Investors widely expected the central bank to ease policy further, having cut interest rates twice since June and trimmed banks' required reserves three times since last November.
But a seeming recent preference for using money market operations over interest rates to boost liquidity conditions in the economy is seen as a sign of the policy dilemma facing a central bank and a government super hawkish on inflation and wary of aggressive rate cuts.
China's economic growth has slowed for six straight quarters and analysts expect the trend to extend to a seventh when third quarter GDP data for 2012 is published. Growth in Q2 was 7.6 percent, its slackest in more than three years.
Recent data have cemented views that growth for the full year will be its lowest since 1999 and could fall below 8 percent.
Officials last week revealed they had given the green light to 60 infrastructure projects worth more than $150 billion, as Beijing seeks to energise the economy.

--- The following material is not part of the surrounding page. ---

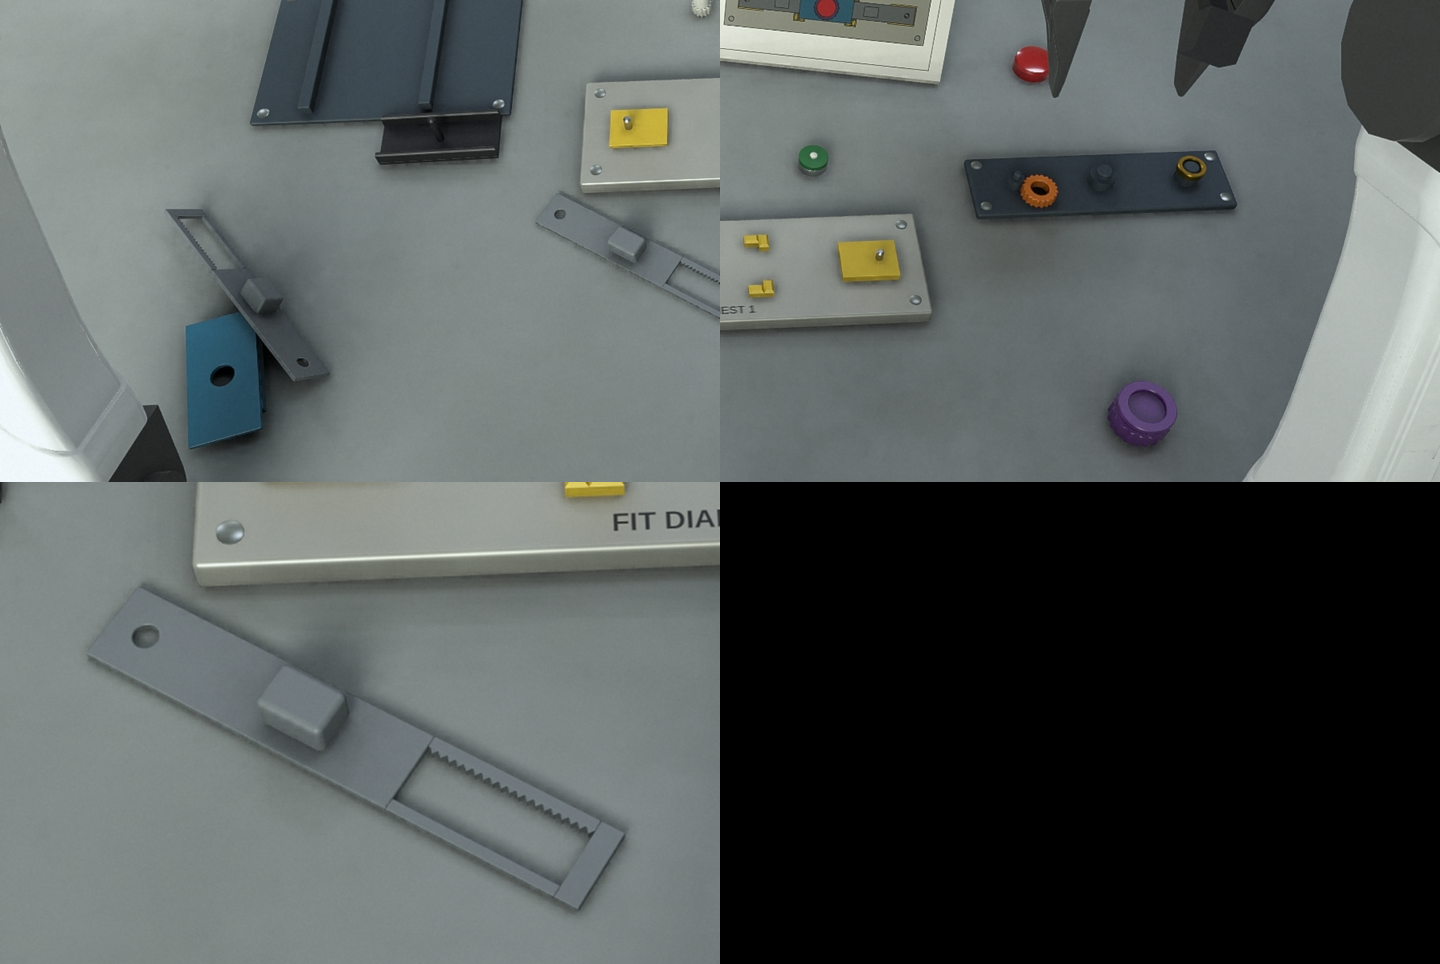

The announcement fuelled investor hopes the world's growth engine may get a lift in the fourth quarter of the year and beyond.
China's powerful economic planning body, the National Development and Reform Commission, announced approvals for projects that analysts estimate total more than 1 trillion yuan, roughly a quarter of the total size of the massive stimulus package unleashed in response to the global financial crisis in 2008.
Chinese President Hu Jintao urged Asia-Pacific nations on Saturday to speed up infrastructure development to help face the "grave challenges" from the global economy.
Fixed asset investment contributed 3.9 percentage points to China's 7.6 percent Q2 growth.